Since his first film in 1977, Williams has had a hand in almost 80 productions, all the while having an active stand-up career. He received critical acclaim for many of his pictures, including multiple best actor nominations for his roles in Good Morning, Vietnam; Dead Poets Society; and Good Will Hunting, though he is best known today for his work in vital childhood movies Aladdin and Flubber and iconic LGBT film The Birdcage.

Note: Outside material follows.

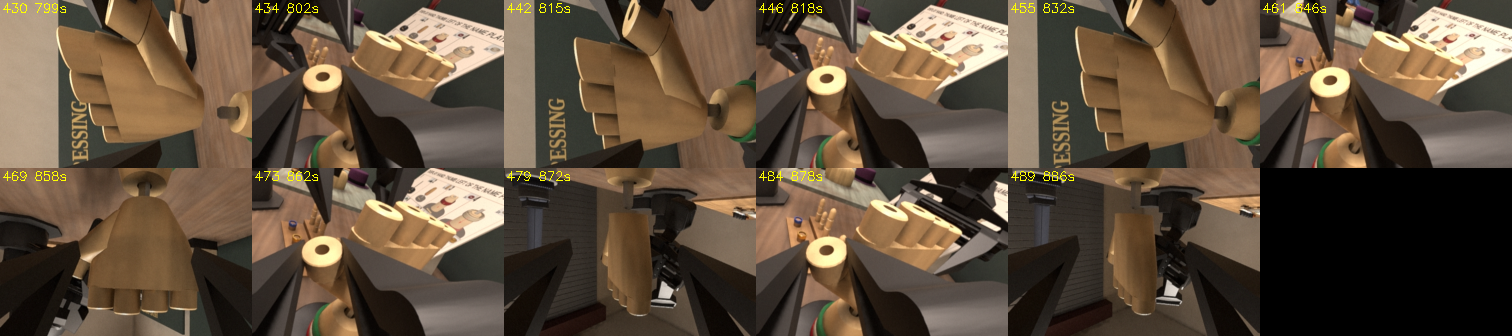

Williams started the Windfall Foundation with his second wife, a grantmaker organization that works to raise money for charities that request it. In 2010, he donated all proceeds of his Christchurch performance to help rebuild the city, which had been struck by an earthquake. Williams has also performed for U.S. troops stationed in Iraq and Afghanistan, and been a public face for St. Jude Children’s Research Hospital for many years.

Williams had three children with his first two wives, the youngest being 22 now. He leaves behind his third wife, Susan Schneider, whom he married in 2011. Schneider said she was “utterly heartbroken” at her husband’s death.